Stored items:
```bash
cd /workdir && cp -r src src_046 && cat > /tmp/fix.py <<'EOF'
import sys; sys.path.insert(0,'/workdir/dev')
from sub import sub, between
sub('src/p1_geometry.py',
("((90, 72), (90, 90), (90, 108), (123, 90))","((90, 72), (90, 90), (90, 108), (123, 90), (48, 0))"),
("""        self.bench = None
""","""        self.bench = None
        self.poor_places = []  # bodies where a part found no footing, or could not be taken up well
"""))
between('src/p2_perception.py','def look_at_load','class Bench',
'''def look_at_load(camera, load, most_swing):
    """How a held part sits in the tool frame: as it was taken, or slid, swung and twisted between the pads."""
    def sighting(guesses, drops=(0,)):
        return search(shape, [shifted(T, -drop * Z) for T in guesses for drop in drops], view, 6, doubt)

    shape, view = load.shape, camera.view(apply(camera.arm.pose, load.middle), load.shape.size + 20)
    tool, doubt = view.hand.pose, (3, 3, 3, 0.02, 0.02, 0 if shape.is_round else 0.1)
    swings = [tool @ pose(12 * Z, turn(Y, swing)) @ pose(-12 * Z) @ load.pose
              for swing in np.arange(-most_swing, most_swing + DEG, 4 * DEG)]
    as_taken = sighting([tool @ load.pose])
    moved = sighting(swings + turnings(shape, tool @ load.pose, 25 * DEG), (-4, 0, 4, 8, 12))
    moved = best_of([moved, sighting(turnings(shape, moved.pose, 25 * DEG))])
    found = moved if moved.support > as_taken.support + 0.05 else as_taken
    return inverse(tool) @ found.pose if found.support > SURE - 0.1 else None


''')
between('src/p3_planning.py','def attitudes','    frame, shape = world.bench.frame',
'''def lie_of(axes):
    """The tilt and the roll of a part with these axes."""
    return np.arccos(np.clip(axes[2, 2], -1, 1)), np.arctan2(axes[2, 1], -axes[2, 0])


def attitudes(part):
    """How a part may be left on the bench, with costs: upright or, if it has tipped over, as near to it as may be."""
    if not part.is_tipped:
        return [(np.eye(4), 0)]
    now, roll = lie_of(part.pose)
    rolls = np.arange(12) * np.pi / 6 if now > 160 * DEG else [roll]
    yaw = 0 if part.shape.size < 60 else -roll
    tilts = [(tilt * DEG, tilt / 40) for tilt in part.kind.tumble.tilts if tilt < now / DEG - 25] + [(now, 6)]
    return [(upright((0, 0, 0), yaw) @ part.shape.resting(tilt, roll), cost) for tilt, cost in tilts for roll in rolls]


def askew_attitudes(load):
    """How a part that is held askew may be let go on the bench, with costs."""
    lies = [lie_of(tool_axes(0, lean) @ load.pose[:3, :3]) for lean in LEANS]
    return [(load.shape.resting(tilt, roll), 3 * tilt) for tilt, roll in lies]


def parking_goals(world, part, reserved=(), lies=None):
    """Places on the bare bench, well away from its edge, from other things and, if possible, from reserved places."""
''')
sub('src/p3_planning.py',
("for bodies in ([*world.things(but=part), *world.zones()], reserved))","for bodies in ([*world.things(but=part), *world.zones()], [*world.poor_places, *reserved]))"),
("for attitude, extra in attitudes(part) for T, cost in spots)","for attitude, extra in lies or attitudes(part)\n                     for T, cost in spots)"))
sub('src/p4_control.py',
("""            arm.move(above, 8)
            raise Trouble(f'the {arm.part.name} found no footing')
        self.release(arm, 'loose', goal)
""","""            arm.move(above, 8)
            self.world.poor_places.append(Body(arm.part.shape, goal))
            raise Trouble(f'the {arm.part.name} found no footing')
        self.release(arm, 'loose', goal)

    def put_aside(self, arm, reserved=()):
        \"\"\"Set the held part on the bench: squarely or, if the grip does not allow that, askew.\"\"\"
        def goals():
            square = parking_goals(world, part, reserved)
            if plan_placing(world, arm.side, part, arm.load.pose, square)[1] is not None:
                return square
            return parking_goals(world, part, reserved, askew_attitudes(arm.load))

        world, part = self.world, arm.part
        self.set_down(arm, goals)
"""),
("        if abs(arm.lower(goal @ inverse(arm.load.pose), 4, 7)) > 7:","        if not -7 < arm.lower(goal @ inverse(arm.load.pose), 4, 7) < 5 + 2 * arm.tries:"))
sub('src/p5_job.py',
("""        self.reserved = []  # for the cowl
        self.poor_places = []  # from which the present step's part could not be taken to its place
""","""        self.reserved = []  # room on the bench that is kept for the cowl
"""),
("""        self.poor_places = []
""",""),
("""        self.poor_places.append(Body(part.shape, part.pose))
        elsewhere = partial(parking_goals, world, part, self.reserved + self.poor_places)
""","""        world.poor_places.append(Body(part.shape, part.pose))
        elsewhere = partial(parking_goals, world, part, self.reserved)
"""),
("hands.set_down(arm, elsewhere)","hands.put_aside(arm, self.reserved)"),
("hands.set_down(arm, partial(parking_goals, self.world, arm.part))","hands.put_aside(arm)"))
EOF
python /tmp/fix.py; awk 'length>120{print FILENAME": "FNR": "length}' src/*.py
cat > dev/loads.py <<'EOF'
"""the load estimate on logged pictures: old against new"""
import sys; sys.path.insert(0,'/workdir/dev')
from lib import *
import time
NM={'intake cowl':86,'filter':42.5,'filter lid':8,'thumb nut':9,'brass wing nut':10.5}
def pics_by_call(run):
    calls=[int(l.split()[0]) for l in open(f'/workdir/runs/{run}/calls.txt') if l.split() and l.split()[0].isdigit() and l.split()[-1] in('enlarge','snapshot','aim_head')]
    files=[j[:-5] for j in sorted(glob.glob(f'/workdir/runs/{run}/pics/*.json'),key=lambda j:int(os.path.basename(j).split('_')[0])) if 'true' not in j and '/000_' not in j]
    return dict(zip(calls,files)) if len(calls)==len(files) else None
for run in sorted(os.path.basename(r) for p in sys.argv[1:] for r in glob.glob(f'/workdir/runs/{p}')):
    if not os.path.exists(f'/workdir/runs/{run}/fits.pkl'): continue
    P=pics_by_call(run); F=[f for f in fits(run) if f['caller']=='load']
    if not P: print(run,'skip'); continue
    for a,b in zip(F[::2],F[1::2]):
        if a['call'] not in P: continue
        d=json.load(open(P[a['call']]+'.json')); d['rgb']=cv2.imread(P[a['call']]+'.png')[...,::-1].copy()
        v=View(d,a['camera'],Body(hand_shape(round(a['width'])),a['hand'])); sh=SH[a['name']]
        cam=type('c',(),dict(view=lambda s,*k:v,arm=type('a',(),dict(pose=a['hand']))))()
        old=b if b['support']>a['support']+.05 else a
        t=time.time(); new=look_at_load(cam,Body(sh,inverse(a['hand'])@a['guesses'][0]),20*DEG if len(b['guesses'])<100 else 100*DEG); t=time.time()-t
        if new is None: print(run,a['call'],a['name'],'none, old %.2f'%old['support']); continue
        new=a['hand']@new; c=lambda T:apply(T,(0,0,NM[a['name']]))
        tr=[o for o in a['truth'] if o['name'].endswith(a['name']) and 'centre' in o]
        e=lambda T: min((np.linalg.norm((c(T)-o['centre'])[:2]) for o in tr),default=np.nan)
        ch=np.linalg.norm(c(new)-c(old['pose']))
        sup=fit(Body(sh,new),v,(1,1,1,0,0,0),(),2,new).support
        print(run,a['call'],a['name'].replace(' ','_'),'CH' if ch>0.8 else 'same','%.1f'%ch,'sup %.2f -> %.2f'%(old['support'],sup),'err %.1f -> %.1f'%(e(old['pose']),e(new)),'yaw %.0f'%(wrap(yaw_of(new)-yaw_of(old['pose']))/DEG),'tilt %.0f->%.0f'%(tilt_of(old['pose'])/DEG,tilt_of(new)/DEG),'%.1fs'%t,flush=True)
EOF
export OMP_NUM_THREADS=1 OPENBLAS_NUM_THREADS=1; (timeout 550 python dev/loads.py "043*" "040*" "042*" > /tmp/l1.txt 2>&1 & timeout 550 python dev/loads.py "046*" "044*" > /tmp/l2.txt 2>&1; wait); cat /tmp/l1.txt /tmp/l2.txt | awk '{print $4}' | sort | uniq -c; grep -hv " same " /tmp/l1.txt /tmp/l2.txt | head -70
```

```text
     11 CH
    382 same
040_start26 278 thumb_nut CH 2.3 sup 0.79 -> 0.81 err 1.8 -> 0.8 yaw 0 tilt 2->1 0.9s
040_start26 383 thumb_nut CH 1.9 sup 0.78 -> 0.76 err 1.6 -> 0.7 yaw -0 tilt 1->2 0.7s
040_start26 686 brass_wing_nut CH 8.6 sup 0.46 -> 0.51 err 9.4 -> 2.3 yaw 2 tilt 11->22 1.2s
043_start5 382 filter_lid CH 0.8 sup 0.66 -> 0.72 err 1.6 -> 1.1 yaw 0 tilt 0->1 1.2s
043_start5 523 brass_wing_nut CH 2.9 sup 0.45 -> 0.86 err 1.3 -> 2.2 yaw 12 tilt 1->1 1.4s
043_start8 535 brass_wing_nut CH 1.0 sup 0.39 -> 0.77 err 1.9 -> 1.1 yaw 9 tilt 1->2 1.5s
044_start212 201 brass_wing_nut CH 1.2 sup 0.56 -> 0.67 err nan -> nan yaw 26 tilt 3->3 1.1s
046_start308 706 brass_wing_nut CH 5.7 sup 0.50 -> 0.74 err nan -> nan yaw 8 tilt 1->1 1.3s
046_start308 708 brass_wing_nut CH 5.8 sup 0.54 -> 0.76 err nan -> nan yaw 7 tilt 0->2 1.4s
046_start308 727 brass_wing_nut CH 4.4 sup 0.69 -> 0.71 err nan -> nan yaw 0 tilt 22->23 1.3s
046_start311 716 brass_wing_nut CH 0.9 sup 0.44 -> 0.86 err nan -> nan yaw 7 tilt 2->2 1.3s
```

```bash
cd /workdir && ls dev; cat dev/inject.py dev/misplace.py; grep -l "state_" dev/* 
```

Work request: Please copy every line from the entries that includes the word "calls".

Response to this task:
    calls=[int(l.split()[0]) for l in open(f'/workdir/runs/{run}/calls.txt') if l.split() and l.split()[0].isdigit() and l.split()[-1] in('enlarge','snapshot','aim_head')]
    return dict(zip(calls,files)) if len(calls)==len(files) else None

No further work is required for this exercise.